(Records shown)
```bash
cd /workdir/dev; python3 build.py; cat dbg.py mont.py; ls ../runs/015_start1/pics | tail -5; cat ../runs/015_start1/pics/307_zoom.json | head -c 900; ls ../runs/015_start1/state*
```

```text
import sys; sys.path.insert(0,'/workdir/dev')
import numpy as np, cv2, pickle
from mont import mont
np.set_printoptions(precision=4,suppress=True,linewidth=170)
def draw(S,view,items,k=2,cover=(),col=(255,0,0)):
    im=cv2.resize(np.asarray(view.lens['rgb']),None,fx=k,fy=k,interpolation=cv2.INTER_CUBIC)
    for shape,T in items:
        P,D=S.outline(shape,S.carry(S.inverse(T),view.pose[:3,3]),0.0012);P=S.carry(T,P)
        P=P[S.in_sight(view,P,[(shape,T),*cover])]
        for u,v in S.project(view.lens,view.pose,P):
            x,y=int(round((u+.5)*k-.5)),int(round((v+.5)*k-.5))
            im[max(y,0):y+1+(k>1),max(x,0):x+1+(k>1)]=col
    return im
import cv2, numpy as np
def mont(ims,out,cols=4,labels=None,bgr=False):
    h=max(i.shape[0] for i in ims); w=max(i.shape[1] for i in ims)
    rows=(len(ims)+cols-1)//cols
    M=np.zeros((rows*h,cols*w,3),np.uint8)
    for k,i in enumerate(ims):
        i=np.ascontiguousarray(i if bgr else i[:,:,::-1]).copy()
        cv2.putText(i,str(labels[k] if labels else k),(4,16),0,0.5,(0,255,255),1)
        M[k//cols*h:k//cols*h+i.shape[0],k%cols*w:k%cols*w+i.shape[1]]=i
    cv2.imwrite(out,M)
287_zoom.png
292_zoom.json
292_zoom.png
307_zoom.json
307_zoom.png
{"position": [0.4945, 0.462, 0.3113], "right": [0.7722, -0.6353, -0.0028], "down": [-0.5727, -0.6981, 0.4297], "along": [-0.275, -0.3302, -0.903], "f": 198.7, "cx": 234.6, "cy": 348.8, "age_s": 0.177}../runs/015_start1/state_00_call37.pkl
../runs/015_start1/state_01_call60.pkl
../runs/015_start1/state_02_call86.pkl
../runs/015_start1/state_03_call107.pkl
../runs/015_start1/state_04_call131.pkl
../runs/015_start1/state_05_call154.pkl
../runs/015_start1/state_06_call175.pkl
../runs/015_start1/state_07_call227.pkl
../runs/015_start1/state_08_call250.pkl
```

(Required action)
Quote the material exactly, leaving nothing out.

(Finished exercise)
```bash
cd /workdir/dev; python3 build.py; cat dbg.py mont.py; ls ../runs/015_start1/pics | tail -5; cat ../runs/015_start1/pics/307_zoom.json | head -c 900; ls ../runs/015_start1/state*
```

```text
import sys; sys.path.insert(0,'/workdir/dev')
import numpy as np, cv2, pickle
from mont import mont
np.set_printoptions(precision=4,suppress=True,linewidth=170)
def draw(S,view,items,k=2,cover=(),col=(255,0,0)):
    im=cv2.resize(np.asarray(view.lens['rgb']),None,fx=k,fy=k,interpolation=cv2.INTER_CUBIC)
    for shape,T in items:
        P,D=S.outline(shape,S.carry(S.inverse(T),view.pose[:3,3]),0.0012);P=S.carry(T,P)
        P=P[S.in_sight(view,P,[(shape,T),*cover])]
        for u,v in S.project(view.lens,view.pose,P):
            x,y=int(round((u+.5)*k-.5)),int(round((v+.5)*k-.5))
            im[max(y,0):y+1+(k>1),max(x,0):x+1+(k>1)]=col
    return im
import cv2, numpy as np
def mont(ims,out,cols=4,labels=None,bgr=False):
    h=max(i.shape[0] for i in ims); w=max(i.shape[1] for i in ims)
    rows=(len(ims)+cols-1)//cols
    M=np.zeros((rows*h,cols*w,3),np.uint8)
    for k,i in enumerate(ims):
        i=np.ascontiguousarray(i if bgr else i[:,:,::-1]).copy()
        cv2.putText(i,str(labels[k] if labels else k),(4,16),0,0.5,(0,255,255),1)
        M[k//cols*h:k//cols*h+i.shape[0],k%cols*w:k%cols*w+i.shape[1]]=i
    cv2.imwrite(out,M)
287_zoom.png
292_zoom.json
292_zoom.png
307_zoom.json
307_zoom.png
{"position": [0.4945, 0.462, 0.3113], "right": [0.7722, -0.6353, -0.0028], "down": [-0.5727, -0.6981, 0.4297], "along": [-0.275, -0.3302, -0.903], "f": 198.7, "cx": 234.6, "cy": 348.8, "age_s": 0.177}../runs/015_start1/state_00_call37.pkl
../runs/015_start1/state_01_call60.pkl
../runs/015_start1/state_02_call86.pkl
../runs/015_start1/state_03_call107.pkl
../runs/015_start1/state_04_call131.pkl
../runs/015_start1/state_05_call154.pkl
../runs/015_start1/state_06_call175.pkl
../runs/015_start1/state_07_call227.pkl
../runs/015_start1/state_08_call250.pkl
```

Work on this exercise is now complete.